When a four-diode bridge rectifier is in operation, two of the four diodes are conducting at all times, resulting in continuous conduction losses through the bridge diodes that manifests itself in the form of waste heat. The generation of waste heat, in turn, typically necessitates the use of fans and large heat sinks to provide forced convection cooling of the converter.
Diode conduction losses and the power used to operate the convection fans waste energy that could conserve or power other systems.
Many electronic devices, such as laser printers and laser copy machines, operate at or near their maximum power limit allowed by a single power cord and standard 15-ampere receptacle, requiring two power cords if this limit is exceeded. Environmental Protection Agency “low power limit” requirements are also becoming increasingly difficult to satisfy.
Electronic devices, including Laser Copy Machine printers and copiers, would benefit from a more efficient primary AC-to-DC conversion process that conserves energy, requires less space, and eliminates the need for heat sinks and forced convection cooling to remove waste heat.
The present invention introduces a synchronous full-wave AC rectifier designed for connection to an AC voltage source. In one embodiment, this synchronous rectifier features a full-wave diode bridge composed of four bridge diodes. Each bridge diode has a power switch connected in parallel, and every power switch includes a control gate.
Laser Copy Machine has A dedicated power switch control circuit also connects in parallel with each bridge diode.
This control circuit generates a first control voltage to activate its power switch when the bridge diode becomes forward biased.
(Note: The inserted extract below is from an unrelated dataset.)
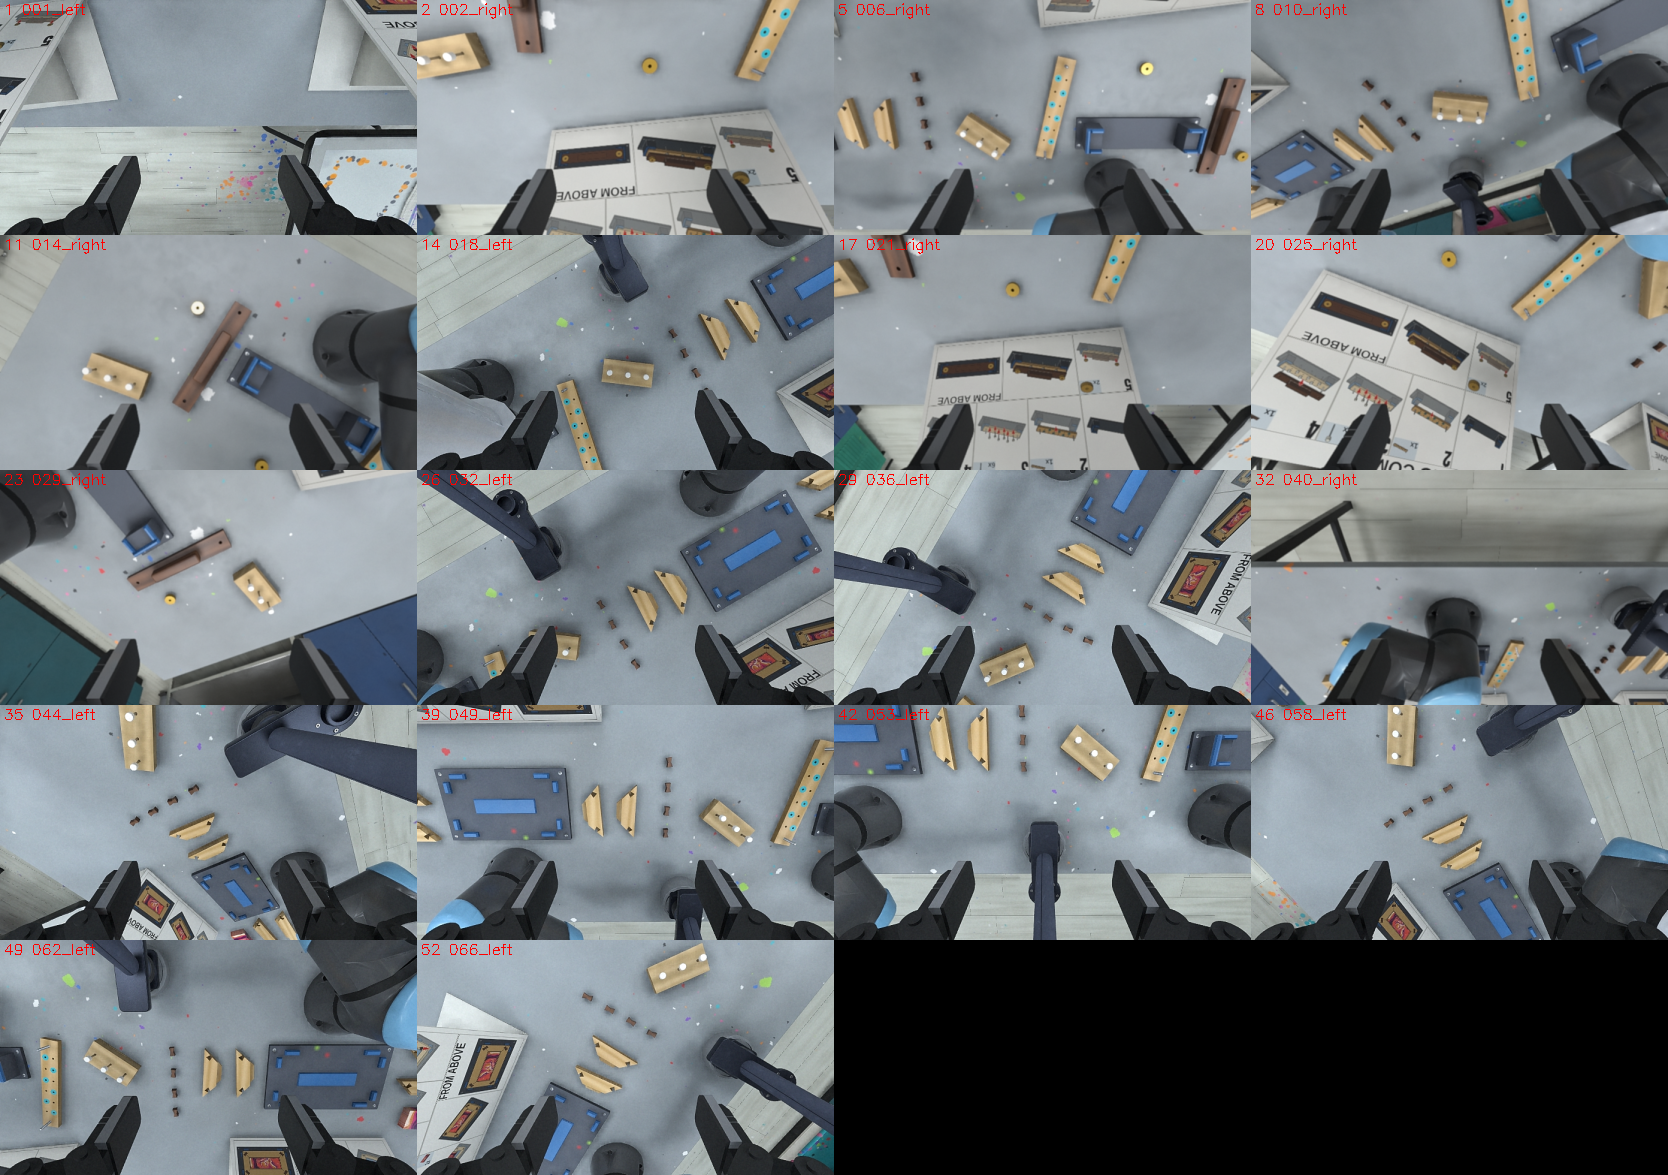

Conversely, it generates a second control voltage that deactivates the power switch when the bridge diode reverses bias.
Synchronized control circuits ensure power switches turn on and off with the AC source, efficiently producing a full-wave rectified output.
In a second embodiment, the synchronous rectifier features a full-wave diode bridge consisting of four bridge diodes. Each power switch pairs with a bridge diode connected in parallel and equips a control gate. A comparator circuit links to each bridge diode and its corresponding power switch control gate. These comparator circuits compare the voltage across the bridge diode to a reference voltage. When the voltage exceeds the reference level, the comparator sends a first control voltage to activate the power switch. If the voltage drops below the reference, the comparator sends a control voltage to turn off the power switch. Additionally, three charge pump circuits supply the necessary biasing voltage to the comparator circuits. This setup synchronizes power switches with the AC source, ensuring a reliable full-wave rectified output.
The invention offers a method to produce a full-wave rectified AC output from an AC voltage source.
The method involves receiving the AC voltage and applying it to a four-diode full-wave rectifier.